Sukses

Muntah Berbusa Warna Putih Saat Maag Kambuh

26 Jan 2017, 10:30 WIB
Wanita, 22 tahun.

Selamat pagi dok, salam kenal. Saya ingin bertanya dok, ketika asam lambung saya naik, saya selalu mengeluarkan muntah busa putih. Pertanyaaannya, mengapa hal itu bisa terjadi? Dan apakah itu berbahaya? Jika iya, pengobatan apa yg sebaiknya saya lakukan? Lalu bagaimana upaya untuk mencegahnya? Mohon penjelasannya. Terimakasih dok.

Halo

Terima kasih telah mempercayakan Kami dalam membantu permasalahan kesehatan Anda.

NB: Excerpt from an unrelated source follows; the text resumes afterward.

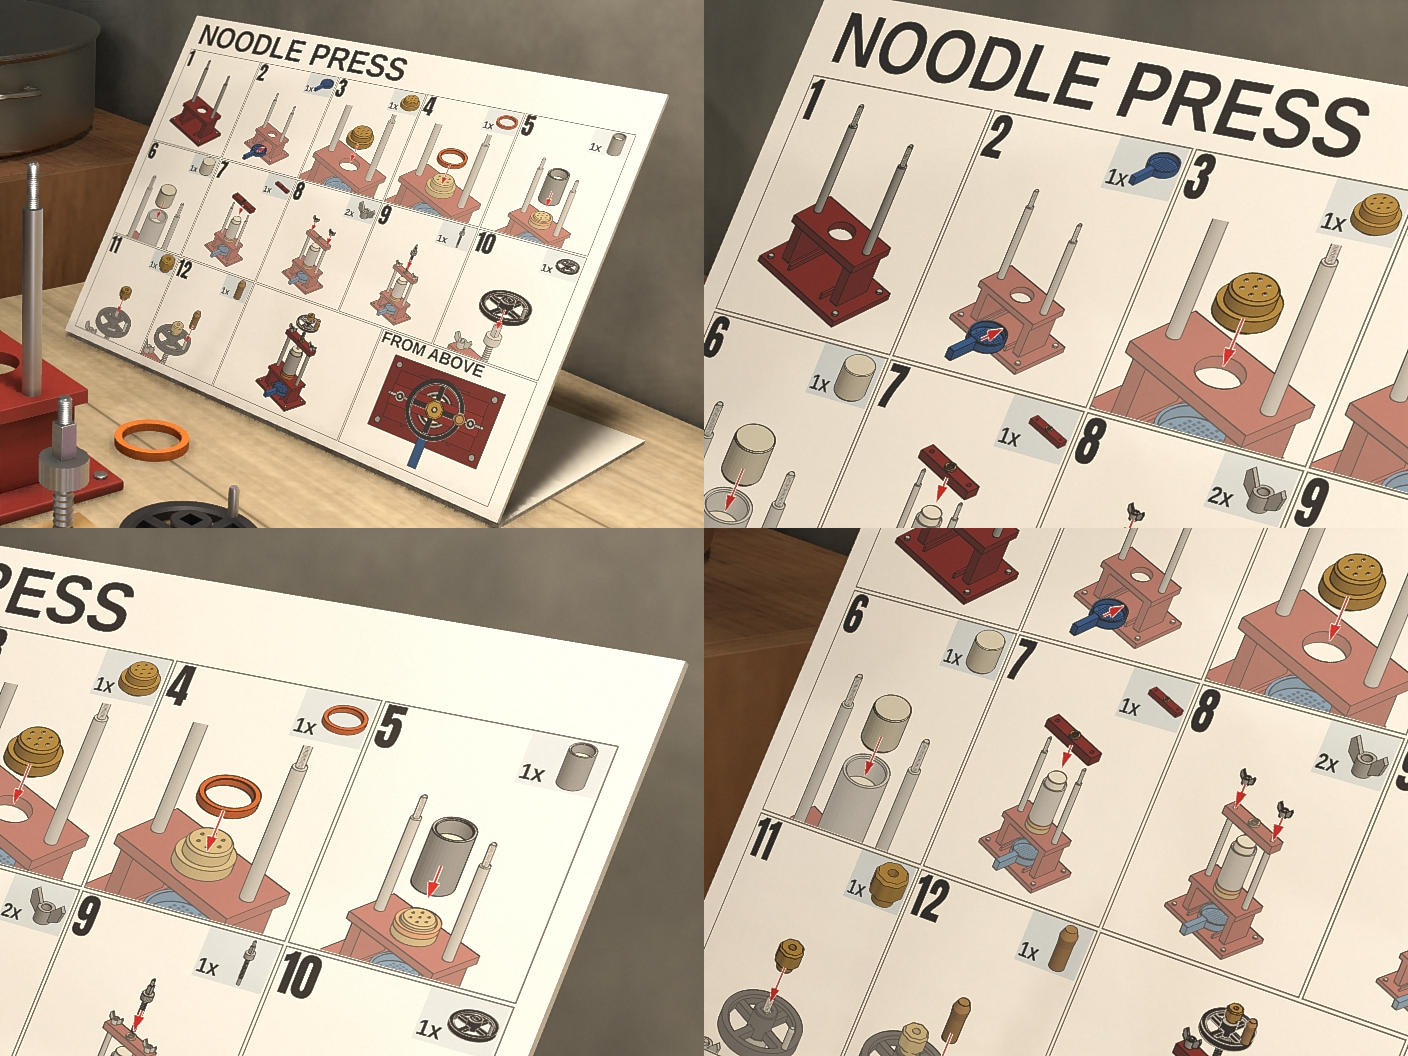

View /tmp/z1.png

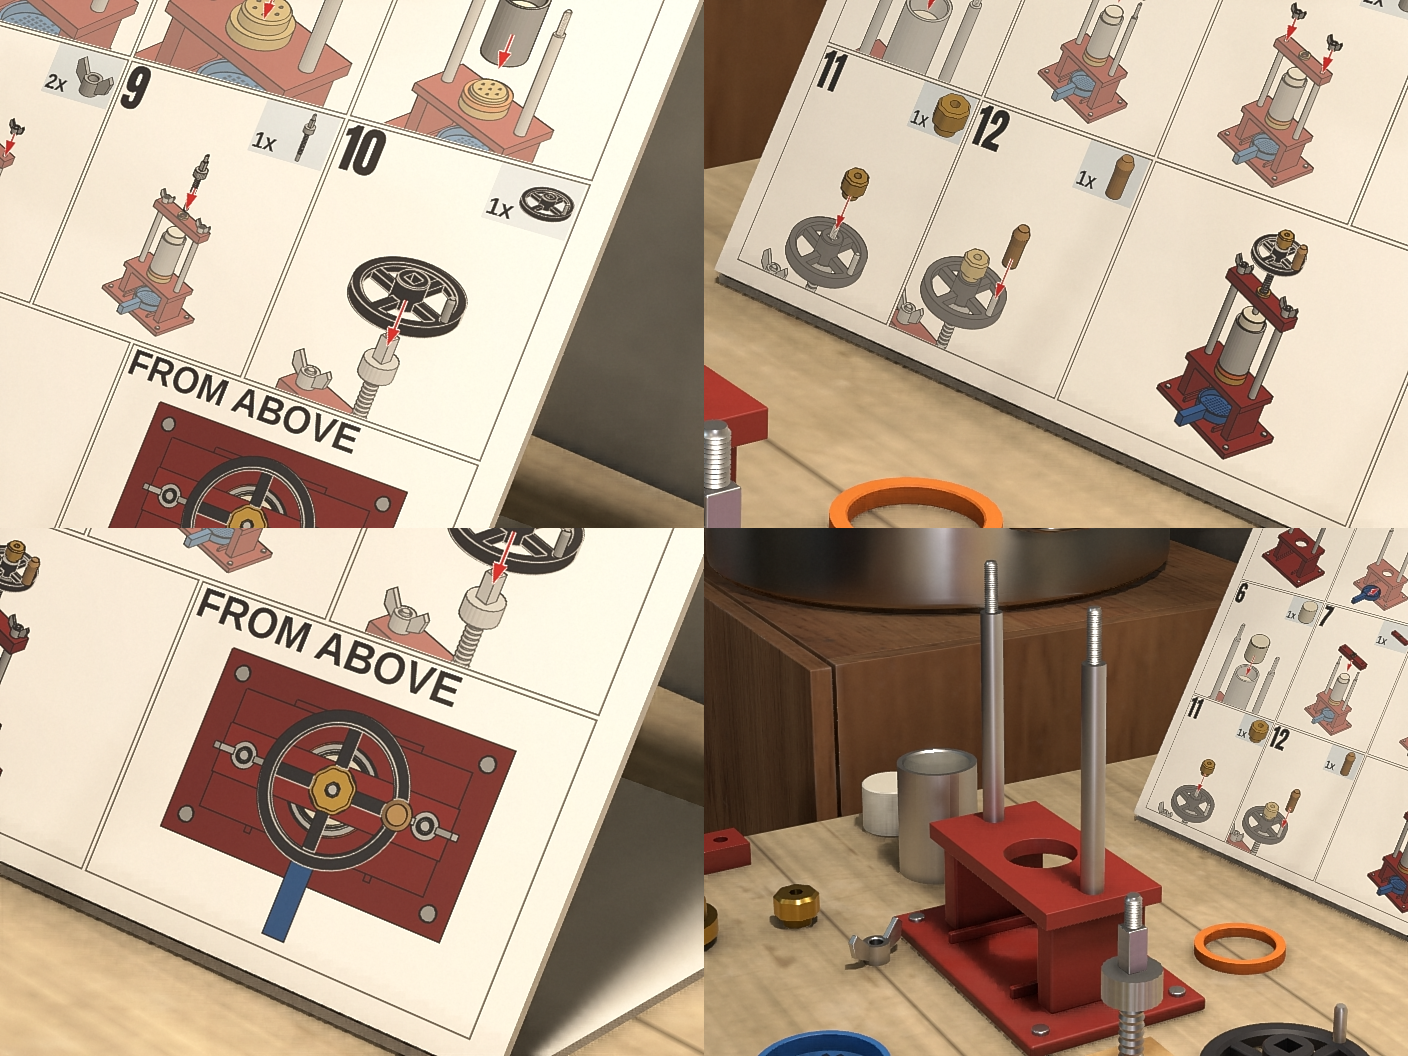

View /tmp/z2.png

Rasa mual merupakan bagian dari penyakit maag yang biasa disebut gastritis atau radang lambung dan beberapa gangguan lambung lainnya seperti Gastrosophageal Reflux Disease (GERD) serta penyakit-penyakit lain yang bisa menyebabkan mual karena maag. Mual karena maag menjadi gejala yang sangat mengganggu bagi penderitanya. Selain mengganggu aktivitas, rasa mual karena maag dapat membuat nafsu makan berkurang. Sakit maag dan radang lambung pada umumnya terjadi karena adanya luka atau iritasi pada lapisan mukosa lambung dan berakibat pada dinding lambung yang menjadi merah, bahkan bisa mengalami bengkak, berdarah dan luka.

Perlu diketahui bahwa mual karena maag juga bisa menjadi pertanda dari jenis penyakit maag kronis bahkan hingga menjadi tukak lambung atau ulkus peptikum. Mual karena maag juga sering disebabkan oleh penyakit GERD, dimana makanan dan asam lambung dapat naik hingga menuju tenggorokan dan menimbulkan rasa mual.

Hal-hal yang dapat mengurangi gejala mual karena maag, yakni:

1. Minum air putih secukupnya

Mual karena maag dapat di cegah dengan minum air putih. Konsumsi air putih yang cukup dapat menetralisir kadar asam dalam lambung, sehingga gejala sakit maag dapat berkurang.

2. Makan tidak berlebihan

Pilih makanan yang ringan dan tidak terlalu banyak rasa. Lebih baik makan sedikit tetapi sering, dibandingkan dengan makan sekali namun porsinya banyak. Perut kembung dapat menimbulkan rasa mual, terutama pada penderita maag.

3. Hindari makanan yang berminyak dan gorengan

Makanan yang banyak mengandung lemak membuat lambatnya proses pencernaan. Selain itu, makanan yang banyak mengandung lemak juga menyebabkan perut kembung dan berdampak pada timbulnya rasa mual.

4. Makan perlahan tidak terburu-buru

Istirahat sejenak setelah makan besar dengan membuat posisi kepala sedikit ditinggikan. Hindari melakukan aktivitas berat atau olahraga setelah makan. Sebaiknya menunggu minimal 1 jam setelah makan untuk kembali melakukan aktifitas berat ataupun berolahraga.

5. Konsumsi obat anti mual bila kondisi tidak membaik

Apabila mendapati kondisi mual yang berlebihan, sebaiknya Anda segera mengonsumsi obat anti mual sesuai dengan dosis yang dianjurkan.

Demikian hal-hal yang dapat mengurangi gejala mual karena maag. Jika gejala mual karena maag masih berlanut, sebaiknya kosnsultasikan diri Anda ke dokter.

Demikian Penjelasan yang dapat Kami berikan. Semoga bermanfaat.